We validated both schemes in real-world tests using a u-blox ZED-F9P and a Samsung Galaxy S21+ and compared two trajectories, Route A (open-sky) and Route B (urban). Empirical results show that satellite visibility was higher on Route A and for the ZED-F9P, with correspondingly lower PDOP. In comparison, on Route B the smartphone frequently exhibited PDOP above 5, indicating weak satellite geometry.
Compared with the average of three traditional weighting methods (elevation, SNR, and SNR–elevation), the proposed schemes reduce the 3D RMSE. On Route A, the u-blox ZED-F9P shows reductions of 0.36 m (14.6%) with RKF and 1.01 m (41.1%) with DNN, and the Samsung S21+ shows reductions of 0.51 m (9.4%) with RKF and 1.49 m (27.4%) with DNN. On Route B, the u-blox ZED-F9P shows reductions of 0.89 m (17.2%) with RKF and 2.08 m (40.2%) with DNN, and the Samsung S21+ shows reductions of 1.07 m (7.8%) with RKF and 4.72 m (34.6%) with DNN. The reductions are more pronounced in urban settings, particularly for the smartphone, which underscores the limitations of SNR- and elevation-only weighting under challenging conditions. These conclusions are consistent with the PCA results, in which SNR and elevation align on the first principal component, whereas pseudorange residuals load on an orthogonal component.
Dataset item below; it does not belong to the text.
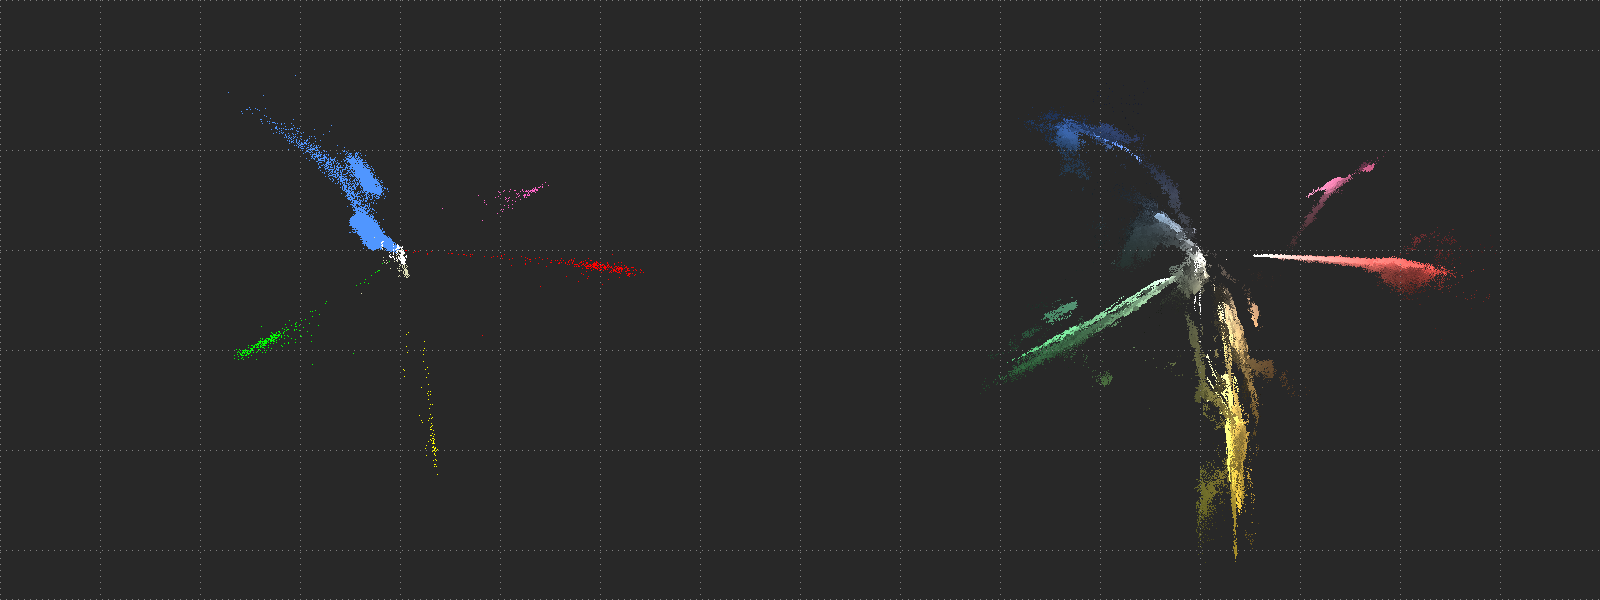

By exploiting information along this complementary axis, the DNN achieves larger error reductions than traditional SNR/elevation-based models.
Smartphone dual-frequency observations were unstable and sparse, especially for BeiDou and GLONASS, with frequent carrier-phase cycle slips. In addition, the current experimental evaluation mainly covers representative open-sky and urban environments, and does not yet include dedicated validation under more extreme conditions such as severe noise spikes or prolonged signal occlusion. Therefore, the robustness of the proposed method under such conditions still needs to be further investigated in future work. In addition, the present study mainly compares the proposed method with representative empirical weighting models and a robust Kalman filtering method, and does not yet include a full benchmark against recent learning-based GNSS positioning methods or more advanced robust filtering frameworks. Therefore, the current conclusions should be interpreted within the scope of stochastic-modeling strategies that are most directly related to the objective of this study, rather than as a comprehensive comparison with all state-of-the-art approaches. Future work will extend the experimental evaluation to modern machine learning approaches and advanced robust filtering frameworks, while also exploiting dual-frequency and carrier-phase data with deep-learning-based weighting and robust cycle-slip and ambiguity handling, so as to further assess the robustness, generalization, and relative competitiveness of the proposed method.